I have been given a problem a while ago with no given solution so I thought I'd check with the folks at mathstackexchange to see if my method is correct. It goes like this:
I have been given a random matrix $ A \in \mathbb{R}^{4\times4}$ with the following property:
- The characteristic polynomial is $\chi_A(t) = m_A(t)(t-1)(t+1)$
I have to prove that every matrix with this property has the same Jordan Normal Form and to also find it.

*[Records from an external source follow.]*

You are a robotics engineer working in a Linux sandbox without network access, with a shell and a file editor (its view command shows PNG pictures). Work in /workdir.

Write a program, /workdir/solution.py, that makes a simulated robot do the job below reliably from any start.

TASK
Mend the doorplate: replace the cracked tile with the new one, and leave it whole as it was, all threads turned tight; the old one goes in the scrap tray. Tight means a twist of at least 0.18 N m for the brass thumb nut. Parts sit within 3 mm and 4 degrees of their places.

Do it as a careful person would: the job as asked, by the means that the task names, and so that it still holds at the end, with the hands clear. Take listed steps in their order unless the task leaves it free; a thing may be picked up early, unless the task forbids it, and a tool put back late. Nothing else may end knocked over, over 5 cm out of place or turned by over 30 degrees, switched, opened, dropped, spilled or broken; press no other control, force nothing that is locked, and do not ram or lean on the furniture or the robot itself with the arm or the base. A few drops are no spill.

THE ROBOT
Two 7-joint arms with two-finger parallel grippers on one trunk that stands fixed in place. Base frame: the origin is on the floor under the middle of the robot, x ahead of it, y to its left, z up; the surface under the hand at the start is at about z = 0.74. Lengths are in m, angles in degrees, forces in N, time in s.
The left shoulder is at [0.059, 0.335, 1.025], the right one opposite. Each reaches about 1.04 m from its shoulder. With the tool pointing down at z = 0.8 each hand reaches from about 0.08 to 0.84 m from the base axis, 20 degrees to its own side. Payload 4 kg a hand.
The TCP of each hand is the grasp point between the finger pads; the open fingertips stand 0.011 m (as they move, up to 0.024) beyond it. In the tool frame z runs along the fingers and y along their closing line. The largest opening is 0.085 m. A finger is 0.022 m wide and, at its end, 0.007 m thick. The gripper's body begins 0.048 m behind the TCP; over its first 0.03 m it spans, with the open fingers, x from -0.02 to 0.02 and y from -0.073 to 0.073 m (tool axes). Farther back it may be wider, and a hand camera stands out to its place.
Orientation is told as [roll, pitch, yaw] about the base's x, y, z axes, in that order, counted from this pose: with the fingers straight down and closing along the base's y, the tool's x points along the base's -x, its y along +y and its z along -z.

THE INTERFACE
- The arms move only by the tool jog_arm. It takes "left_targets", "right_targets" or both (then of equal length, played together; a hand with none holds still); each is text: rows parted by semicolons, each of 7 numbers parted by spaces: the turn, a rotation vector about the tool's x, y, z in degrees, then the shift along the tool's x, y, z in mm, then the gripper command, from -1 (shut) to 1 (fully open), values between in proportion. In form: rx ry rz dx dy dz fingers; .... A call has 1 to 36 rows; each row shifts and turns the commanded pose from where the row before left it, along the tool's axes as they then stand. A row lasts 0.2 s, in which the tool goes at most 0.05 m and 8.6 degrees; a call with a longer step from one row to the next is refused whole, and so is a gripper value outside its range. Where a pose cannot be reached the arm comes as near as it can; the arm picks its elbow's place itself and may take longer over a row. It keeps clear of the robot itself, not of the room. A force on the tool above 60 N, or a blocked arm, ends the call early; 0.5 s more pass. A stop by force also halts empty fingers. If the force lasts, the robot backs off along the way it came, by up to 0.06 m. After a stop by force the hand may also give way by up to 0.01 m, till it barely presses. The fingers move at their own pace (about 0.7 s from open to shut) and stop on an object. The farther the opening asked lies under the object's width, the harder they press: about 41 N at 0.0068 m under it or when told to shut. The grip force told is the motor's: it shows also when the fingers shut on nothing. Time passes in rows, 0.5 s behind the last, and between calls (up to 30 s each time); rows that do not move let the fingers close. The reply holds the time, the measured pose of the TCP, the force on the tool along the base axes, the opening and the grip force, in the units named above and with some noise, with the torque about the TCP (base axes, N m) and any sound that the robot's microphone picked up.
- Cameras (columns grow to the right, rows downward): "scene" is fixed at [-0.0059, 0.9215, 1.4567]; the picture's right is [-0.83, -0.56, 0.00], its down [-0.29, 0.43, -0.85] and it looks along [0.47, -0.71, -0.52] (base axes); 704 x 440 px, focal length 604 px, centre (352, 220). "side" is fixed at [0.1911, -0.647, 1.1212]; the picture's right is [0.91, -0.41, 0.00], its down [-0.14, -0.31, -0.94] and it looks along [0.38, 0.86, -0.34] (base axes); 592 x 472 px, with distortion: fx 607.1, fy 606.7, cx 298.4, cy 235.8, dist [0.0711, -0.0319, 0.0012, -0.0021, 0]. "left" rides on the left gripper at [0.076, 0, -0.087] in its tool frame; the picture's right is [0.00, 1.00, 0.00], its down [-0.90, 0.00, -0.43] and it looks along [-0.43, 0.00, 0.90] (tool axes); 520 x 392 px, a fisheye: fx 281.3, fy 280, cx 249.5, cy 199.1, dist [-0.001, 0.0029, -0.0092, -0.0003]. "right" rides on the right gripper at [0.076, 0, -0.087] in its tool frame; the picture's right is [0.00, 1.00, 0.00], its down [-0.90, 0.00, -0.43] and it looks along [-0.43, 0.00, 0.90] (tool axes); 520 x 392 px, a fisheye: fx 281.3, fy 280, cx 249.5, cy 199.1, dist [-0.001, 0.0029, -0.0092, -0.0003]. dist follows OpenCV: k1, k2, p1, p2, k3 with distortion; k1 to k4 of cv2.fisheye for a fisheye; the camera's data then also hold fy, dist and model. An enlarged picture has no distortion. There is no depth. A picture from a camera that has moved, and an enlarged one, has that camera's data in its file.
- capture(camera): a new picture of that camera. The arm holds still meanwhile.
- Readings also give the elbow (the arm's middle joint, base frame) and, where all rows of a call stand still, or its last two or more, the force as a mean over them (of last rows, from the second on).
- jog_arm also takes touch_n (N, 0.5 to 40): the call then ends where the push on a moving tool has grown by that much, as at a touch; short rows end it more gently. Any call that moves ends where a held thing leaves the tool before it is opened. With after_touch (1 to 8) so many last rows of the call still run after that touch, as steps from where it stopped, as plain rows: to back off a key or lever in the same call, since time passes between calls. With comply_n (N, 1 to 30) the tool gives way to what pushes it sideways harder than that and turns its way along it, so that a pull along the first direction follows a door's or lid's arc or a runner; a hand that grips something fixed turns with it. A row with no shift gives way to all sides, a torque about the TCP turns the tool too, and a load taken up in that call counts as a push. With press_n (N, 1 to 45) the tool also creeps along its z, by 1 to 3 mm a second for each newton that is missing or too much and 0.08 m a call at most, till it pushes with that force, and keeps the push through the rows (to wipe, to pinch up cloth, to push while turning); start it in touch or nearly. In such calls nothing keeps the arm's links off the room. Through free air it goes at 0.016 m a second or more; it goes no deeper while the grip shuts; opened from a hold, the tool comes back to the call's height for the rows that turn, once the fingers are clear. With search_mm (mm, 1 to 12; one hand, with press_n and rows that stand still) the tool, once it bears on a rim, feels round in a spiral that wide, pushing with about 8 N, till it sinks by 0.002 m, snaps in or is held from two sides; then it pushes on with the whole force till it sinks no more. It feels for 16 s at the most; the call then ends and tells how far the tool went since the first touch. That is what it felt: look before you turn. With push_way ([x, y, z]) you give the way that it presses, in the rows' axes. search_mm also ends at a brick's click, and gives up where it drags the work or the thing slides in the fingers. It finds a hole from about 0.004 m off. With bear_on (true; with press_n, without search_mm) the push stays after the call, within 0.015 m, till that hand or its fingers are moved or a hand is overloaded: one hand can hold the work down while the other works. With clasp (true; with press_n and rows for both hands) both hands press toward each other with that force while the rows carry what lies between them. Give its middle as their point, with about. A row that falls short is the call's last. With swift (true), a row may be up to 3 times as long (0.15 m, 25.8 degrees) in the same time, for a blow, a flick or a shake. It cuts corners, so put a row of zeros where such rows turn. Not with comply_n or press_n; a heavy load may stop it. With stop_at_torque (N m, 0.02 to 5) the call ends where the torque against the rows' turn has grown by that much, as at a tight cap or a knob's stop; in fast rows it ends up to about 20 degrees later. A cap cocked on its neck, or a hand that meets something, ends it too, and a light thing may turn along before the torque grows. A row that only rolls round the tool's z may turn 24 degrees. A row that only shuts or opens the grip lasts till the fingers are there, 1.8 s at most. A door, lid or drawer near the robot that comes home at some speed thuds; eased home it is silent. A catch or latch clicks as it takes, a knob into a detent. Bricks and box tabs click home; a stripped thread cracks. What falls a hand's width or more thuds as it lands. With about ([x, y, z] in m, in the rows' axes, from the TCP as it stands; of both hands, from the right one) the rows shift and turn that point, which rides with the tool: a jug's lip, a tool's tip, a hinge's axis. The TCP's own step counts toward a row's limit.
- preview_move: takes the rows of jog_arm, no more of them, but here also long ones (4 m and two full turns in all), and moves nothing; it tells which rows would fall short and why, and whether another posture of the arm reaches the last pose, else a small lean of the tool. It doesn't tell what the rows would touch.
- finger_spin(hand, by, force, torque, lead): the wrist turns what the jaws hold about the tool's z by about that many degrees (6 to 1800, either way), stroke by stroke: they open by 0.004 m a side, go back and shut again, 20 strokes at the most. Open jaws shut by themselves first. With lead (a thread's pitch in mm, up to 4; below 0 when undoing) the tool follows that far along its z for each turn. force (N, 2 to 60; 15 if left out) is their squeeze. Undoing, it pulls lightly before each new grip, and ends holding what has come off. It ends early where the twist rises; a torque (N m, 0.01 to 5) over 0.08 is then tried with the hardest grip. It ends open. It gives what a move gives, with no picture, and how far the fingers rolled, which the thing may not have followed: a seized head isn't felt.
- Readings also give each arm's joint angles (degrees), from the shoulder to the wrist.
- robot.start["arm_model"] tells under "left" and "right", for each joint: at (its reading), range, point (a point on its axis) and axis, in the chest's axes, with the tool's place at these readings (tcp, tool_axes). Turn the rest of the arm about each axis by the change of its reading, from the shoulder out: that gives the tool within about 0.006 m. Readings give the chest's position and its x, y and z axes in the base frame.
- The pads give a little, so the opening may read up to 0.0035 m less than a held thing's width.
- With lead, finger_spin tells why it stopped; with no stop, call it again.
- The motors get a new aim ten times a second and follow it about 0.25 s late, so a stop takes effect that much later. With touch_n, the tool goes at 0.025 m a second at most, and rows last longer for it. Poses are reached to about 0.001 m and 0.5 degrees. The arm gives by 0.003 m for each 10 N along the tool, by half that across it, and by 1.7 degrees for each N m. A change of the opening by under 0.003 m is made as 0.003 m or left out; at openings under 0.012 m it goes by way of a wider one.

My attempt : It's quite obvious from the characteristic polynomial that the eigenvalues are $1$ and $-1$. Since the minimal polynomial shares the same roots as the characteristic polynomial (a.k.a the eigenvalues) I have concluded that the minimal polynomial has to be $m_A(t) = (t-1)(t+1)$ for every matrix of this type and so it follows that $\chi(t) = (t-1)^2(t+1)^2$
Then from the minimal polynomial I can tell based on the power of each factor ($(t-1)$ and $(t+1)$) that the biggest Jordan block for each eigenvalue has the size $1$
and therefore I get $J_A = \begin{pmatrix}1& 0& 0& 0\\ 0& 1& 0& 0\\ 0& 0& -1& 0\\0& 0& 0& -1 \end{pmatrix}$
Is this correct? Did I skip any step or use redundant information anywhere?
While it is clear that, having factors $t-1$ and $t+1$, the characteristic, polynomial must have roots $1$ and $-1$, it is not obvious that it cannot have any other roots. It can be proved, using the fact that $\deg(\chi_A)=4$, and that all roots of the characteristic polynomial are also roots of the minimal polynomial, so $t^2-1$ divides $m_A$ and therefore $\deg(m_A)\geq2$; the degrees now leave no room for any other factors. However, the conclusion would not hold if the matrix could be square of a larger size (so some argument using the size is necessary). With $m_A$ having simple roots, $A$ is diagonalisable and the diagonal form is also a Jordan form, and the multiplicities of the diagonal entries are those as root of $\chi_A$, so your conclusion is correct.